Neste momento estou envolvida em quatro projetos internacionais e dois nacionais; em quatro deles, como coordenadora ou coordenadora da participação do CIIMAR, e líder/colíder de linha de investigação. Em dois deles, o tema ou a minha participação estão relacionadas com a Literacia do Oceano (OceanClass, Coast). Os restantes estão ligados aos problemas de perda de biodiversidade e ao papel dos contaminantes químicos de origem antrópica neste processo (BEESNESS), e, sobretudo, a este desafio de desenvolver ferramentas para a avaliação do restauro ou recuperação dos ecossistemas aquáticos (BioReset, Nature, Ocean3R). Há muitas ações de recuperação ou restauro em curso, mas, em muitos casos, não é efetuada uma monitorização/avaliação do progresso e/ou sucesso destas ações. Isto acontece porque os métodos atualmente existentes são complexos, caros e morosos, para além de baseados na avaliação de comunidades ecológicas, cujo tempo de recuperação é longo, e com esforço proeminente de amostragem e tratamento das amostras. Esta situação limita a compreensão de como estão a decorrer estas ações e o estabelecimento de medidas de correção adequadas e atempadas. Há uma necessidade premente de métodos expeditos, de fácil e rápida aplicação, que possam dar um alerta precoce de como está a decorrer a aplicação das medidas estabelecidas e do seu efeito/sucesso.

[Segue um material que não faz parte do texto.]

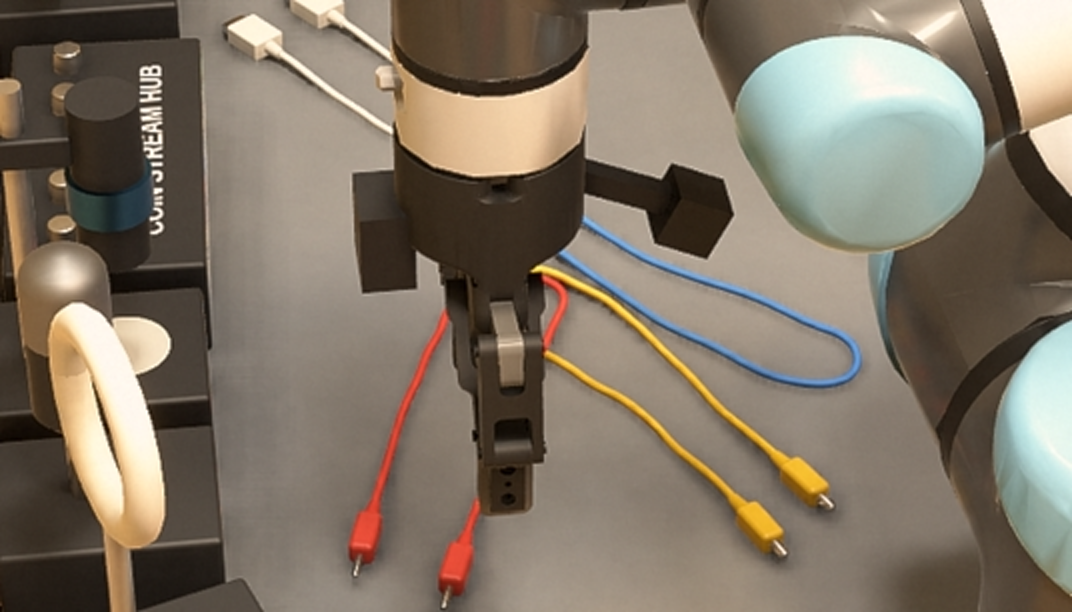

É neste tema que temos tido os nossos mais recentes projetos aprovados para financiamento, em linha com as diretivas europeias e com os Objetivos de Desenvolvimento Sustentável.

Dada a sua extensa experiência neste campo, qual acredita ser o fator mais importante para ter sucesso na angariação de financiamento competitivo?
Na minha perspetiva pessoal, é um conjunto de fatores que estão interligados. Começa por ter uma boa ideia, aplicada e multidisciplinar, que dá resposta a um desafio premente. Envolve o estabelecimento de parcerias adequadas ao seu bom desenvolvimento, e também uma boa apresentação da ideia, da forma como será desenvolvida e do seu impacto esperado, em termos ambientais, sociais e económicos.

Como cientista, que apreciação faz do panorama científico português na sua área de investigação e em outras áreas, de um modo geral? Considera que a ciência é devidamente valorizada em Portugal?
No geral, têm sido feitos progressos, mas o panorama continua muito pouco entusiasmante. Os financiamentos são muito limitados e não há ainda uma carreira de investigação estabelecida. Continuamos ao nível de contratos temporários, e os poucos contratos sem termo que existem não têm qualquer perspetiva de progressão na carreira. Os quadros de investigação das instituições são feitos sobretudo de lugares precários, sempre com tendência a diminuírem, apesar das medidas que têm sido lançadas. Servem frequentemente objetivos descontextualizados, há muito estabelecidos, sendo mais um ponto de passagem; uma situação de transição para um lugar de docente numa universidade. Nas universidades, os docentes têm cargas letivas excessivas, em comparação com muitos outros países, dispondo de pouquíssimo tempo para investigação. As duas carreiras não podem sobrepor-se, mas devem equilibrar-se mais. A investigação é essencial à docência, e a docência melhora a nossa investigação. Há que aproximar, em vez de olhar como sendo dois lados da barricada. Além disto, como foi já reconhecido, a burocracia associada à execução das verbas de investigação é enorme. Tudo isto torna-nos menos competitivos a nível internacional, o que é uma pena, pois temos uma excelente massa crítica e capacidade de investigação. Há imensos colegas que continuam a ir para fora em busca de melhores condições, que são facilmente integrados em excelentes unidades de investigação, e que estão a contribuir com grande sucesso para o desenvolvimento socioeconómico de outros países. Penso que, nos últimos dois anos, a situação de pandemia trouxe uma compreensão muito mais profunda da importância e do contributo socioeconómico da investigação científica e tecnológica para um país.